Debby Vita Dewi Tegaskan Transparansi DBH Pajak Daerah dalam Rekonsiliasi Triwulan IV 2025

BANGKASELATAN, BABELINES.COM – Wakil Bupati Bangka Selatan (Basel) Debby Vita Dewi, menghadiri kegiatan Rekonsiliasi Dana Bagi Hasil (DBH) Pajak Daerah Provinsi Triwulan IV Tahun 2025,di Ruang Pertemuan Gunung Namak, Sekretariat Daerah Toboali, Senin (23/2/2026).
Kegiatan yang dihadiri perwakilan pemerintah provinsi serta kabupaten/kota se-Provinsi Kepulauan Bangka Belitung (Babel) tersebut, dalam rangka sinkronisasi data penerimaan pajak daerah yang menjadi dasar penetapan DBH. 
Tampak, Wakil Bupati Basel Debby Vita Dewi hadir didampingi Kepala Badan Keuangan Daerah Pemkab Basel Rianto, serta Mimi Fimiyanti Kepala Bidang Perbendaharaan Badan Keuangan Daerah Babel yang mewakili Kepala Badan Keuangan Daerah Babel.

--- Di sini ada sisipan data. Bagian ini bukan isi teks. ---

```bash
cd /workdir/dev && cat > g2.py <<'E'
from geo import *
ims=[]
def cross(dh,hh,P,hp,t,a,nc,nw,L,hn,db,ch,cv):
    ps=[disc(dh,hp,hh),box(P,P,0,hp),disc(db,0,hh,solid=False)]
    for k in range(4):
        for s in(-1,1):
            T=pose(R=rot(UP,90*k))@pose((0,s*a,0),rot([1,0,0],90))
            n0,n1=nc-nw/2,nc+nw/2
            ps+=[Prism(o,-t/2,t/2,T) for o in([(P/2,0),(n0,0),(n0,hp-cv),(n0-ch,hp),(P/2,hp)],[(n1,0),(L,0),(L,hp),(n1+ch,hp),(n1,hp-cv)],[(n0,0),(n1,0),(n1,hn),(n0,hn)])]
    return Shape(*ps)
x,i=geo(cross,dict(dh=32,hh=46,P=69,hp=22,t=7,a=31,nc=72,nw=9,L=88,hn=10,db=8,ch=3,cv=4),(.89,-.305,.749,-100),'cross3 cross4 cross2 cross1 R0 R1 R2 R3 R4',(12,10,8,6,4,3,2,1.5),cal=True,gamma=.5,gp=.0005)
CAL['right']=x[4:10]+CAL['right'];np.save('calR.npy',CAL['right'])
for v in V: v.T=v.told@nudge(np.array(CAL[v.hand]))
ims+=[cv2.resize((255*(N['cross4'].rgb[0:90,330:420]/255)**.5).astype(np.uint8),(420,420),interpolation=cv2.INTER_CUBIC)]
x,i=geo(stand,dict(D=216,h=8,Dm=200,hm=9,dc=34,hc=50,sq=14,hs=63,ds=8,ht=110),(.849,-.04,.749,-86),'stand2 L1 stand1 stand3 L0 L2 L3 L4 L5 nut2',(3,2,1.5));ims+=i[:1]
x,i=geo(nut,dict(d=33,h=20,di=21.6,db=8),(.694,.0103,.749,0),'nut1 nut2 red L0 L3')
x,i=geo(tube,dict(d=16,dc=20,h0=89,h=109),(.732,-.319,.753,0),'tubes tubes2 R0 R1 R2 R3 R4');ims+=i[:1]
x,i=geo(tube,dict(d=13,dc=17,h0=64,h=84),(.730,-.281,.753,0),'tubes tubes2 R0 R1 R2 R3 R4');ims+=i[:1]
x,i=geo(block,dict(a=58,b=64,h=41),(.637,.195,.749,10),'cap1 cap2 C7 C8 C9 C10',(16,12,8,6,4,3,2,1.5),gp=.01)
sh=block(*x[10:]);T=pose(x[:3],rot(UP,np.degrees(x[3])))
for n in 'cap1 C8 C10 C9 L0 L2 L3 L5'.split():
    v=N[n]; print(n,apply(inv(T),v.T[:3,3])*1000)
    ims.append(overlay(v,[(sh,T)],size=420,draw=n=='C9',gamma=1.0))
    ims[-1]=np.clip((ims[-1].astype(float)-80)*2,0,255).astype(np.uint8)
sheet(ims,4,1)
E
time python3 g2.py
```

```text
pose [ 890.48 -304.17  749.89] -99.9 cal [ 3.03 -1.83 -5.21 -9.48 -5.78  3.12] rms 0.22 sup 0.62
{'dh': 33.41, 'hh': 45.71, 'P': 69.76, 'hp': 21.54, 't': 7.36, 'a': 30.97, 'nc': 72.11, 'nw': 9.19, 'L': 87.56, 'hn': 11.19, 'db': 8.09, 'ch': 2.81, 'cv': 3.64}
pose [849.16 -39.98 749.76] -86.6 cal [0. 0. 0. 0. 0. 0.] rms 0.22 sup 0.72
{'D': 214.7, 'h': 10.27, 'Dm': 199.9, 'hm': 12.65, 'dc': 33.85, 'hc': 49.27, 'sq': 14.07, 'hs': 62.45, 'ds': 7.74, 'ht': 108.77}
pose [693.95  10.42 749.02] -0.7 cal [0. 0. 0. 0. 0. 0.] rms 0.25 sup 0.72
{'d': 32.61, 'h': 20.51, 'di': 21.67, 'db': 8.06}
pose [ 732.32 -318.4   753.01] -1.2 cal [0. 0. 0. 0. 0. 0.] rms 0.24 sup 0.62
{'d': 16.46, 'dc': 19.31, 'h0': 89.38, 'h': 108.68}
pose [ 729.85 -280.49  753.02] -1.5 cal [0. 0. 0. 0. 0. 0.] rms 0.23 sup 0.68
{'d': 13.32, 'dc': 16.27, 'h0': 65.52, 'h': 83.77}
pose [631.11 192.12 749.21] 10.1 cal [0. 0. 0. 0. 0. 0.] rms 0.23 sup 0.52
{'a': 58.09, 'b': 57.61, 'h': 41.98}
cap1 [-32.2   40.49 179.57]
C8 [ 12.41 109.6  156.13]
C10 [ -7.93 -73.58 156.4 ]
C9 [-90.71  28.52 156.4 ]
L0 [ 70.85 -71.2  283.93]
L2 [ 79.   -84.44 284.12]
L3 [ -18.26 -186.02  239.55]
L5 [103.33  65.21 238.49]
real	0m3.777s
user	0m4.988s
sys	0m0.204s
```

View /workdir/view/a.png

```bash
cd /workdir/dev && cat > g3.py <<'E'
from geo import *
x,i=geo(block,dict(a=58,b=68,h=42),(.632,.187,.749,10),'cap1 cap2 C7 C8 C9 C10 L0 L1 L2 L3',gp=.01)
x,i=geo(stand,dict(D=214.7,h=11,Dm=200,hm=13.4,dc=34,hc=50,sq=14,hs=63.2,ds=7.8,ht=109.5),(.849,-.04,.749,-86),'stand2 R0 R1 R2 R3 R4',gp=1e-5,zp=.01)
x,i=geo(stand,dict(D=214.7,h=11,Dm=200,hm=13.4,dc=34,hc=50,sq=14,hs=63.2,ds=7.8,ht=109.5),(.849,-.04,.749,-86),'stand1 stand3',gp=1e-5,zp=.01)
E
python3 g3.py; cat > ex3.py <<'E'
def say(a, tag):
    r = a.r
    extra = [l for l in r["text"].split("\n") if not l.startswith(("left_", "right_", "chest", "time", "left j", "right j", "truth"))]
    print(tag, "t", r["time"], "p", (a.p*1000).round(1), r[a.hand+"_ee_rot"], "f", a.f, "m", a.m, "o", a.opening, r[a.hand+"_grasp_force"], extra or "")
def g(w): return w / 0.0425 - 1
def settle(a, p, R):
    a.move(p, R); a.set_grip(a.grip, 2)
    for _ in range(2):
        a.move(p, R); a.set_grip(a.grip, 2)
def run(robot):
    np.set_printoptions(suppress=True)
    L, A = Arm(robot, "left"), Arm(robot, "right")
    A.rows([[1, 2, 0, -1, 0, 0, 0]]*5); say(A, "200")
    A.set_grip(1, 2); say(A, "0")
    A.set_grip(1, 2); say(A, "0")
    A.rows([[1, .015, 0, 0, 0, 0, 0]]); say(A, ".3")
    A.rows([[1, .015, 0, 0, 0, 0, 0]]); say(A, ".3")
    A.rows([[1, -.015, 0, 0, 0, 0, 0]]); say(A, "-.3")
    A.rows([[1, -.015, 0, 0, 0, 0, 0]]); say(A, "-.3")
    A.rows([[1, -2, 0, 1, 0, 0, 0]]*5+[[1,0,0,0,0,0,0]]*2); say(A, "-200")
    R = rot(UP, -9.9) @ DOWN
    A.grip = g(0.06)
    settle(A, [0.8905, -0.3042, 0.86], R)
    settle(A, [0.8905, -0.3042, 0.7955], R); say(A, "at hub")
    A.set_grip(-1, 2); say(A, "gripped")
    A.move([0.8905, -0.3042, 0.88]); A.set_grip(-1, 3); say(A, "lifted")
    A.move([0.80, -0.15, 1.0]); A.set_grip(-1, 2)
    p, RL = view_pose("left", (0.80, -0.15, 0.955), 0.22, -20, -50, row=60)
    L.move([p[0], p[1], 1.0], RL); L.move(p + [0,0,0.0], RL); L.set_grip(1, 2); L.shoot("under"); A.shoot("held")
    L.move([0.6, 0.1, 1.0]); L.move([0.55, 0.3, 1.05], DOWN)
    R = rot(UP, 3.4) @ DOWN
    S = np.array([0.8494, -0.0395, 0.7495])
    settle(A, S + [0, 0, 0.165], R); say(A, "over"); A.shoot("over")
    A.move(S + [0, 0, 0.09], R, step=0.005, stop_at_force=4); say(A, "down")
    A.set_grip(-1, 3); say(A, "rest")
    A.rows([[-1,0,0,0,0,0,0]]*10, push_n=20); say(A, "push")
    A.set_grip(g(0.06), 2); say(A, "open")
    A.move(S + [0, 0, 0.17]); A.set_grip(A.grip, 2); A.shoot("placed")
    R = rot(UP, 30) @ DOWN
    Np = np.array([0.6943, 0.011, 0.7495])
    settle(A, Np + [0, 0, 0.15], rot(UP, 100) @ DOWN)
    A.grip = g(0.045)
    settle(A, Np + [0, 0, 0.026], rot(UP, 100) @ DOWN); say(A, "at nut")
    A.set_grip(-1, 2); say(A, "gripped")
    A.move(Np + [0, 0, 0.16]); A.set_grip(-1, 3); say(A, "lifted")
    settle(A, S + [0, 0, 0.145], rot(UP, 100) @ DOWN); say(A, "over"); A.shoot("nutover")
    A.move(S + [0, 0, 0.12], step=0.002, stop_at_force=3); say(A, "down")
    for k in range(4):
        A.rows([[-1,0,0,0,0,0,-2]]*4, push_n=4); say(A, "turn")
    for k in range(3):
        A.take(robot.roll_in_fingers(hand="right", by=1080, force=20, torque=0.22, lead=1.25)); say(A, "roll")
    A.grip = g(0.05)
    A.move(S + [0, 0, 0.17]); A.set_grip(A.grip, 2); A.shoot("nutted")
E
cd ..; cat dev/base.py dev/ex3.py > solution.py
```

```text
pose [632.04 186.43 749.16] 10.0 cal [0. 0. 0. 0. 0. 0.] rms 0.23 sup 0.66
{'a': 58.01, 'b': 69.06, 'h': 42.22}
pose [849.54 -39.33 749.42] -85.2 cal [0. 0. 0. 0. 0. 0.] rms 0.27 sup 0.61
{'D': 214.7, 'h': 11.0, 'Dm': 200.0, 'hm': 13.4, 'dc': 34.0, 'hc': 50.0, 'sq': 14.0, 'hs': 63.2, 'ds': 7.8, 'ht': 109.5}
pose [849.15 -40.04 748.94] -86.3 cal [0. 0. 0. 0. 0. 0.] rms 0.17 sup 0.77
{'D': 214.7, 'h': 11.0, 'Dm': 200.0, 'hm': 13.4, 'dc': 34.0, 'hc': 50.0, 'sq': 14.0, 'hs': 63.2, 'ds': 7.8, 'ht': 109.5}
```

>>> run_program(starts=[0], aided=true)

Pada kesempatan itu, Wakil Bupati Basel Debby Vita Dewi menegaskan pentingnya transparansi dan akuntabilitas dalam pengelolaan Dana Bagi Hasil (DBH) Pajak Daerah sebagai salah satu komponen penting pendapatan daerah, khususnya dalam pendapatan transfer antar daerah bagi pemerintah kabupaten/kota.
“Dana bagi hasil pajak daerah dari pemerintah provinsi merupakan salah satu unsur pendapatan daerah bagi pemerintah kabupaten/kota pada komponen pendapatan transfer antar daerah. Pada tahun 2025 Basel menerima DBH pajak provinsi sebesar Rp40,42 miliar atau sekitar 4,77 persen dari total pendapatan daerah. Sementara pada tahun 2026, pemerintah daerah merencanakan penerimaan sebesar Rp39,13 miliar atau mengalami penurunan dibandingkan realisasi tahun sebelumnya, ” tegasnya.
Ia menyebutkan bahwa penurunan tersebut, berkaitan dengan perubahan kebijakan perpajakan daerah, khususnya pengalihan Pajak Kendaraan Bermotor (PKB) dan Bea Balik Nama Kendaraan Bermotor (BBNKB) menjadi opsen pajak sesuai amanat Undang-Undang Nomor 1 Tahun 2022.
“Tahun 2026, Pemkab Basel merencanakan penerimaan yang bersumber dari dana bagi hasil pajak daerah sebesar Rp39,13 miliar. Mengalami penurunan dibandingkan realisasi tahun 2025, penurunan ini sehubungan dengan pengalihan secara penuh Pajak Kendaraan Bermotor (PKB) dan Bea Balik Nama Kendaraan Bermotor (BBNKB) menjadi opsen pajak sebagai amanat Undang-Undang 1 Tahun 2022,” sebut Debby.